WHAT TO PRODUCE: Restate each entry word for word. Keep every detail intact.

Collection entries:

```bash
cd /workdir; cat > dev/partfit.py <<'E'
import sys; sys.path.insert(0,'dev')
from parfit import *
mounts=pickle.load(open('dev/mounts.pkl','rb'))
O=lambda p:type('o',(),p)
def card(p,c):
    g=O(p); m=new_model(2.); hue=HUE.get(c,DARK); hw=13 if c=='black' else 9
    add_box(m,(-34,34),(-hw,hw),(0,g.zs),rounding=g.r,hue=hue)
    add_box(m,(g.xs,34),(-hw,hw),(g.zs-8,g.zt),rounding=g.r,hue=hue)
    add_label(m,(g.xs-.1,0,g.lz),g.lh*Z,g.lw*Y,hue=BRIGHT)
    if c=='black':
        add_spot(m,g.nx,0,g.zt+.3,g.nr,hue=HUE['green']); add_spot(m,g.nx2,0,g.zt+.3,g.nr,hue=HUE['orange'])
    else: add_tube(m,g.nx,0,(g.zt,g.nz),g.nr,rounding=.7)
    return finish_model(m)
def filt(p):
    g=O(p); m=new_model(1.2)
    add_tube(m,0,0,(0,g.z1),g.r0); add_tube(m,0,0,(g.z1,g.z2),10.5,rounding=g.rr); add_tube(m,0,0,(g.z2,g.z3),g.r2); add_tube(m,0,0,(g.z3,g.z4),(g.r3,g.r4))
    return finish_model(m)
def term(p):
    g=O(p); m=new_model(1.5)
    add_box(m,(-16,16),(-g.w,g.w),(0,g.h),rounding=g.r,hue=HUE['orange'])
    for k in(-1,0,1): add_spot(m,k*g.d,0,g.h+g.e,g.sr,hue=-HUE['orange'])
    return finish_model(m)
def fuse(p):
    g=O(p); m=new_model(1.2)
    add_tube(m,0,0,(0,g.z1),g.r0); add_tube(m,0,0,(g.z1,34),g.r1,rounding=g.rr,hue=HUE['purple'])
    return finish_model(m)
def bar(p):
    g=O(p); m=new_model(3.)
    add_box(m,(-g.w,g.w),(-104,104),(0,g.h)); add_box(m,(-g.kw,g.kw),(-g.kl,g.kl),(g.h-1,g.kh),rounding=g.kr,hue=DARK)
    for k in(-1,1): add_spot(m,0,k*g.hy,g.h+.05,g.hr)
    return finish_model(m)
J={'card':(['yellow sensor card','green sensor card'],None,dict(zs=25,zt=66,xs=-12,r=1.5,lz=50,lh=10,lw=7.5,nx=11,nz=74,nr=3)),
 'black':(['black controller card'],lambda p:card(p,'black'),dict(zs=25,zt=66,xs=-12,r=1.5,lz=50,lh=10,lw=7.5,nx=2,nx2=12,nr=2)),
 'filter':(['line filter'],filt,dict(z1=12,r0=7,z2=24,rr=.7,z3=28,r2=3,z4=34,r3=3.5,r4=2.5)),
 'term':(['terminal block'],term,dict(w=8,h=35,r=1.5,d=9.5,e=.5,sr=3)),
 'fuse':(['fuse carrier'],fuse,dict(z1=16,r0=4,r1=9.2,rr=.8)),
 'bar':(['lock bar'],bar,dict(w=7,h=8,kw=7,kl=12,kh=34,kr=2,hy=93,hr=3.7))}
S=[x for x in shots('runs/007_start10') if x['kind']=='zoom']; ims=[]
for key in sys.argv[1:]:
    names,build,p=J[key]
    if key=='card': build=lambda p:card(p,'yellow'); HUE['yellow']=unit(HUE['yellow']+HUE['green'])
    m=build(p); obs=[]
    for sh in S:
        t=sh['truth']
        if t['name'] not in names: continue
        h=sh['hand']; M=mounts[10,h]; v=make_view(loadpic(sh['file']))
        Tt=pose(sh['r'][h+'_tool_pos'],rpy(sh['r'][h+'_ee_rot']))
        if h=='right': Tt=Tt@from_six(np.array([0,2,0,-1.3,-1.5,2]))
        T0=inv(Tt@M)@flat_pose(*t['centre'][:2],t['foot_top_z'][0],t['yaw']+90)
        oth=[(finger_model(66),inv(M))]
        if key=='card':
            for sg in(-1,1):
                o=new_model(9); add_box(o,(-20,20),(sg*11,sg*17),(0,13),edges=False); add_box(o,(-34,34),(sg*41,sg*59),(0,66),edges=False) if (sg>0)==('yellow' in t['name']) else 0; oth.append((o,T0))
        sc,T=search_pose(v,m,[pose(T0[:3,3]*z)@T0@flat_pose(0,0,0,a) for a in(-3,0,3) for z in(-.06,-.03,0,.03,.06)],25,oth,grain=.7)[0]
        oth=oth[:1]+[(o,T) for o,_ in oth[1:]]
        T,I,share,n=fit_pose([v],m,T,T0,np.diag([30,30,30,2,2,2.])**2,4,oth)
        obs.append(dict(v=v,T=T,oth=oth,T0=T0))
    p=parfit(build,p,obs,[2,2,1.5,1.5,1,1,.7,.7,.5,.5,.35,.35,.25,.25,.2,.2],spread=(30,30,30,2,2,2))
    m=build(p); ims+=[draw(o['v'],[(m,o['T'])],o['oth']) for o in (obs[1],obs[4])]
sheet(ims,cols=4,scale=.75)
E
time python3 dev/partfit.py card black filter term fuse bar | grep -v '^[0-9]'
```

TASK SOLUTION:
```bash
cd /workdir; cat > dev/partfit.py <<'E'
import sys; sys.path.insert(0,'dev')
from parfit import *
mounts=pickle.load(open('dev/mounts.pkl','rb'))
O=lambda p:type('o',(),p)
def card(p,c):
    g=O(p); m=new_model(2.); hue=HUE.get(c,DARK); hw=13 if c=='black' else 9
    add_box(m,(-34,34),(-hw,hw),(0,g.zs),rounding=g.r,hue=hue)
    add_box(m,(g.xs,34),(-hw,hw),(g.zs-8,g.zt),rounding=g.r,hue=hue)
    add_label(m,(g.xs-.1,0,g.lz),g.lh*Z,g.lw*Y,hue=BRIGHT)
    if c=='black':
        add_spot(m,g.nx,0,g.zt+.3,g.nr,hue=HUE['green']); add_spot(m,g.nx2,0,g.zt+.3,g.nr,hue=HUE['orange'])
    else: add_tube(m,g.nx,0,(g.zt,g.nz),g.nr,rounding=.7)
    return finish_model(m)
def filt(p):
    g=O(p); m=new_model(1.2)
    add_tube(m,0,0,(0,g.z1),g.r0); add_tube(m,0,0,(g.z1,g.z2),10.5,rounding=g.rr); add_tube(m,0,0,(g.z2,g.z3),g.r2); add_tube(m,0,0,(g.z3,g.z4),(g.r3,g.r4))
    return finish_model(m)
def term(p):
    g=O(p); m=new_model(1.5)
    add_box(m,(-16,16),(-g.w,g.w),(0,g.h),rounding=g.r,hue=HUE['orange'])
    for k in(-1,0,1): add_spot(m,k*g.d,0,g.h+g.e,g.sr,hue=-HUE['orange'])
    return finish_model(m)
def fuse(p):
    g=O(p); m=new_model(1.2)
    add_tube(m,0,0,(0,g.z1),g.r0); add_tube(m,0,0,(g.z1,34),g.r1,rounding=g.rr,hue=HUE['purple'])
    return finish_model(m)
def bar(p):
    g=O(p); m=new_model(3.)
    add_box(m,(-g.w,g.w),(-104,104),(0,g.h)); add_box(m,(-g.kw,g.kw),(-g.kl,g.kl),(g.h-1,g.kh),rounding=g.kr,hue=DARK)
    for k in(-1,1): add_spot(m,0,k*g.hy,g.h+.05,g.hr)
    return finish_model(m)
J={'card':(['yellow sensor card','green sensor card'],None,dict(zs=25,zt=66,xs=-12,r=1.5,lz=50,lh=10,lw=7.5,nx=11,nz=74,nr=3)),
 'black':(['black controller card'],lambda p:card(p,'black'),dict(zs=25,zt=66,xs=-12,r=1.5,lz=50,lh=10,lw=7.5,nx=2,nx2=12,nr=2)),
 'filter':(['line filter'],filt,dict(z1=12,r0=7,z2=24,rr=.7,z3=28,r2=3,z4=34,r3=3.5,r4=2.5)),
 'term':(['terminal block'],term,dict(w=8,h=35,r=1.5,d=9.5,e=.5,sr=3)),
 'fuse':(['fuse carrier'],fuse,dict(z1=16,r0=4,r1=9.2,rr=.8)),
 'bar':(['lock bar'],bar,dict(w=7,h=8,kw=7,kl=12,kh=34,kr=2,hy=93,hr=3.7))}
S=[x for x in shots('runs/007_start10') if x['kind']=='zoom']; ims=[]
for key in sys.argv[1:]:
    names,build,p=J[key]
    if key=='card': build=lambda p:card(p,'yellow'); HUE['yellow']=unit(HUE['yellow']+HUE['green'])
    m=build(p); obs=[]
    for sh in S:
        t=sh['truth']
        if t['name'] not in names: continue
        h=sh['hand']; M=mounts[10,h]; v=make_view(loadpic(sh['file']))
        Tt=pose(sh['r'][h+'_tool_pos'],rpy(sh['r'][h+'_ee_rot']))
        if h=='right': Tt=Tt@from_six(np.array([0,2,0,-1.3,-1.5,2]))
        T0=inv(Tt@M)@flat_pose(*t['centre'][:2],t['foot_top_z'][0],t['yaw']+90)
        oth=[(finger_model(66),inv(M))]
        if key=='card':
            for sg in(-1,1):
                o=new_model(9); add_box(o,(-20,20),(sg*11,sg*17),(0,13),edges=False); add_box(o,(-34,34),(sg*41,sg*59),(0,66),edges=False) if (sg>0)==('yellow' in t['name']) else 0; oth.append((o,T0))
        sc,T=search_pose(v,m,[pose(T0[:3,3]*z)@T0@flat_pose(0,0,0,a) for a in(-3,0,3) for z in(-.06,-.03,0,.03,.06)],25,oth,grain=.7)[0]
        oth=oth[:1]+[(o,T) for o,_ in oth[1:]]
        T,I,share,n=fit_pose([v],m,T,T0,np.diag([30,30,30,2,2,2.])**2,4,oth)
        obs.append(dict(v=v,T=T,oth=oth,T0=T0))
    p=parfit(build,p,obs,[2,2,1.5,1.5,1,1,.7,.7,.5,.5,.35,.35,.25,.25,.2,.2],spread=(30,30,30,2,2,2))
    m=build(p); ims+=[draw(o['v'],[(m,o['T'])],o['oth']) for o in (obs[1],obs[4])]
sheet(ims,cols=4,scale=.75)
E
time python3 dev/partfit.py card black filter term fuse bar | grep -v '^[0-9]'
```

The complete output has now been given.